Некоторые запросились на пенсию: «Так я за двадцать тысяч раб, а этак на пенсии себе хозяин». Жены поддерживали: «Капиталист считает, что свозил мужа к финнам, и теперь может выжимать как лимон».
Отдельная история — война с алкоголиками. Буторин постановил: перед сменой каждый дышит в трубочку. В первый раз пьянь лишают премии, во второй — увольняют. Ему передали: не прекратишь охоту, сожгем в третий раз.
Буторина угрозы раззадорили и, когда в День военно-морского флота разбились три новых МАЗа, создал автоинспекцию: нанял отставных милиционеров. Старики-разбойники тормозят водителей, перегрузивших «шаланду» или неправильно закрепивших лес, и штрафуют.
Четыре года назад Буторин начал экспансию. Они с партнером взяли карту, пронзили циркулем Березник и очертили круг радиусом 150 километров — дальше издержки на вывоз слишком высоки. Определили выгодные участки и начали за них бороться.
Но партнеру быстро разонравился лесной бизнес. В Москве стартовала кампания «прекратите вывозить сырье» — государство хотело стимулировать лесопереработку через повышение экспортных пошлин на кругляк. Старший брат партнера заседал в правлении «Единой России» и расшифровал знак свыше: трудности с кругляком — всерьез и надолго.
И не ошибся — через полгода пошлины, впоследствии убившие мелких заготовщиков леса, были введены. Буторин тоже задумался о продаже доли. Он даже нашел покупателей на УЛК, но цена не устроила.
Хотя дело было не в деньгах. Буторин понял, что село не отпускает. «Продать нас хочет!» — осерчали березничане. К отцу Буторина наведывались делегации — вроде как не о продаже говорить, а все равно к ней сворачивали: неужто сын нас бросит. Жену тоже затерроризировали.
Буторин вдруг понадобился деревне. Березник вел себя, как гадкий школьник, который бунтует против строгого учителя и подкладывает кнопки на стул, а когда тот увольняется, ревет в уголке.
Буторин остался.
Тем временем леспром находился на грани нервного срыва. Экспортная пошлина должна была повыситься до 80 процентов от цены, после чего вывоз кругляка потерял бы смысл. Однако помог кризис — повышать не стали.

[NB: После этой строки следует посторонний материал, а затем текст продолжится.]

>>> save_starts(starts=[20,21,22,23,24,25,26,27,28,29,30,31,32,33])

Буторин выстроил завод, превращающий лес в наличник и вагонку.
Крупный план. Буторин дает интервью журналу «Лес»: «Мы никого не увольняем и собираемся по плану повысить зарплату». Он купил «Кайенн» и впервые в жизни съездил с семьей на море.
«Лично стал поздравлять работников, более сдержанный он теперь», — отмечает эволюцию его учительница биологии.
Тут бы и фильму конец, но мне вспомнился пассаж из очерка Натальи Архангельской о Березнике и его боге из лесозаготовительной машины. Архангельская упоминала, как ехала в поезде Москва — Воркута в одном купе с торговцем лесом, и тот, услышав, куда она направляется, засмеялся: «У, мы в его владения не лезем, там все схвачено»[23].